Par un matin ordinaire, une publication Facebook a secoué les fondements du silence complice d’un système déjà gangrené par l’impunité. Ce n’était pas un simple post, mais un cri d’alerte, une interpellation frontale lancée par Djovany Michel, journaliste engagé, figure montante de l’anti-corruption en Haïti.
“Tout zam ak sak bal k’ap gen pou pase Ladwàn pou vin tiye malere ak malerèz…”, écrit-il, dans une dénonciation aussi brute que précise. Ce message, lancé sur les réseaux sociaux, désigne nommément ceux qu’il accuse d’alimenter le chaos : Olivier Barreau, Édouard Baussan, Marc-Antoine Acra. Trois noms, trois symboles selon lui, d’une élite économique et politique complice du pourrissement national.
Une enquête citoyenne : la corruption à visage découvert
Dans sa publication, Djovany Michel ne se contente pas de dénoncer vaguement. Il pointe directement un réseau d’influence soupçonné d’avoir imposé Gérald Remplais à la tête de la Douane haïtienne, malgré de graves accusations le liant à un trafic d’armes et de munitions. Une affaire remontant à un container entré illégalement dans le pays sous le couvert d’une entité religieuse — l’Église Épiscopale — dont le contenu macabre aurait dû déclencher un tollé judiciaire.
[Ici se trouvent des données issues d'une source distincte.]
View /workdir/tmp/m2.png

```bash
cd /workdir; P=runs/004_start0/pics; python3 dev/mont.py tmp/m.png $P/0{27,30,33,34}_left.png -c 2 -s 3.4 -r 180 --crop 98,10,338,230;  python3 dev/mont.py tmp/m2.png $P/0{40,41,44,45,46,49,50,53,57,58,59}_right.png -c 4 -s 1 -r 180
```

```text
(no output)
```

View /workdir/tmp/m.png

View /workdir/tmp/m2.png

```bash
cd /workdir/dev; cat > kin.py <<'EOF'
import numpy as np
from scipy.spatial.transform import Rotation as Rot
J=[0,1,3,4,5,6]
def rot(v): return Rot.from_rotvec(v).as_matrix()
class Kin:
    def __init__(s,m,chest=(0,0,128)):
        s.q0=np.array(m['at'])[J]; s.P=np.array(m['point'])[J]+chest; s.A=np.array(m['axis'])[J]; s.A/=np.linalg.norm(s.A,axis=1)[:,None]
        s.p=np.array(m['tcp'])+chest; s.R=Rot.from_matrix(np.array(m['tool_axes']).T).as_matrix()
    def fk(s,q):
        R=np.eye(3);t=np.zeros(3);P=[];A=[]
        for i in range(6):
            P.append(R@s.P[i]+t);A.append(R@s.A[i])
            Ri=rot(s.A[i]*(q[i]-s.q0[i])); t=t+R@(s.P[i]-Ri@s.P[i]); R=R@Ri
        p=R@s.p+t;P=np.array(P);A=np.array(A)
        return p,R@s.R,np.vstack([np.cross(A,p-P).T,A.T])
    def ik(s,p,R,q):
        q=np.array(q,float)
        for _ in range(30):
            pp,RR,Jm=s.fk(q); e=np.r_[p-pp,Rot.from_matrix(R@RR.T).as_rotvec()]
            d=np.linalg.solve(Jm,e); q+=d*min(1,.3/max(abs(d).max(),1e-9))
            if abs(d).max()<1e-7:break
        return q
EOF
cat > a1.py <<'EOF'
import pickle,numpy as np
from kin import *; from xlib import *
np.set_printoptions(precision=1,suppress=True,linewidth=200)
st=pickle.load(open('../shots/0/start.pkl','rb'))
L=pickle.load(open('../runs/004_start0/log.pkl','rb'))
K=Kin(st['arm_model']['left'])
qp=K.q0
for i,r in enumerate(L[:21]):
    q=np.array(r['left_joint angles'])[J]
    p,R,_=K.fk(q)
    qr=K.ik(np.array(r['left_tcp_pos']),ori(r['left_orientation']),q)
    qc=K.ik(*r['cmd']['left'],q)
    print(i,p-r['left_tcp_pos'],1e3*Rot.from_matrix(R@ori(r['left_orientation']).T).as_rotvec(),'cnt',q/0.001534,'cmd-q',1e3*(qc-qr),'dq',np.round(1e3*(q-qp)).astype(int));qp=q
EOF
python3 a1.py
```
Le contenu de ce conteneur : non pas des Bibles ou des aides humanitaires, mais des armes de guerre, des chargeurs, et des milliers de cartouches.
Mais jusqu’à aujourd’hui, ce dossier n’a jamais connu de véritable aboutissement judiciaire. Et selon Michel, le suspect principal — Remplais — continue non seulement d’échapper à la justice, mais est même récompensé par une nomination stratégique, comme si les lois n’avaient plus cours dans les hautes sphères du pouvoir.
Un État pris en otage par les puissants
Ce que révèle Djovany Michel dépasse la simple indignation. Il met en lumière un système verrouillé, où les criminels en col blanc bénéficient d’une impunité scandaleuse. Là où les jeunes meurent dans les quartiers populaires sous les balles, ceux qui font entrer les armes vivent confortablement dans des villas sécurisées, protégés par leurs réseaux et leur fortune.
Djovany Michel ne se contente pas de parler — il nomme. Il ose ce que beaucoup n’osent plus faire : affronter les puissants. Il rétablit une vérité simple, mais souvent étouffée : le sang des innocents est versé avec la complicité de ceux qui contrôlent les leviers économiques et administratifs.
Un journalisme de combat, enraciné dans l’éthique
Dans un paysage médiatique souvent affaibli par les pressions politiques, économiques, ou par la peur, Djovany Michel fait figure d’exception. Il ne se réclame d’aucun parti, d’aucun clan. Son combat : l’assainissement de la République. Il agit en journaliste, en citoyen, en homme debout.
À travers ses enquêtes, ses posts percutants, ses prises de parole publiques, il s’érige comme un détecteur de corruption, un visionnaire lucide sur les causes profondes de l’effondrement haïtien. Pour lui, les crises économiques, sociales, éducatives ou sanitaires ne sont pas des fatalités. Elles sont le produit direct des actes de certains individus qui utilisent l’État pour s’enrichir, au détriment du peuple.
“Fòk nou pa pè site non gwo kriminèl yo”
Cette phrase finale, brute et sans détour, résonne comme un mantra. Une déclaration de guerre à la culture de la peur. Dans un pays où nommer un corrompu peut vous coûter la vie, Michel choisit de parler à visage découvert. Pas par provocation, mais par devoir. Parce qu’il croit encore que la vérité peut servir de levier à la justice.
Haïti a besoin de ses veilleurs
Dans une Haïti anémiée, handicapée par la prédation systémique, les voix comme celle de Djovany Michel sont rares. Ce sont ces journalistes, ces citoyens éveillés, qui ravivent la flamme d’un espoir lucide. Non pas un optimisme naïf, mais une volonté de regarder le mal en face, de le démasquer, et de bâtir — malgré tout — une société plus juste.
Djovany Michel ne cherche ni la gloire, ni le sensationnalisme. Il cherche la vérité. Et dans ce combat, il rappelle à chacun d’entre nous que la démocratie ne survit pas sans courage. Car dénoncer les criminels, c’est déjà commencer à les désarmer.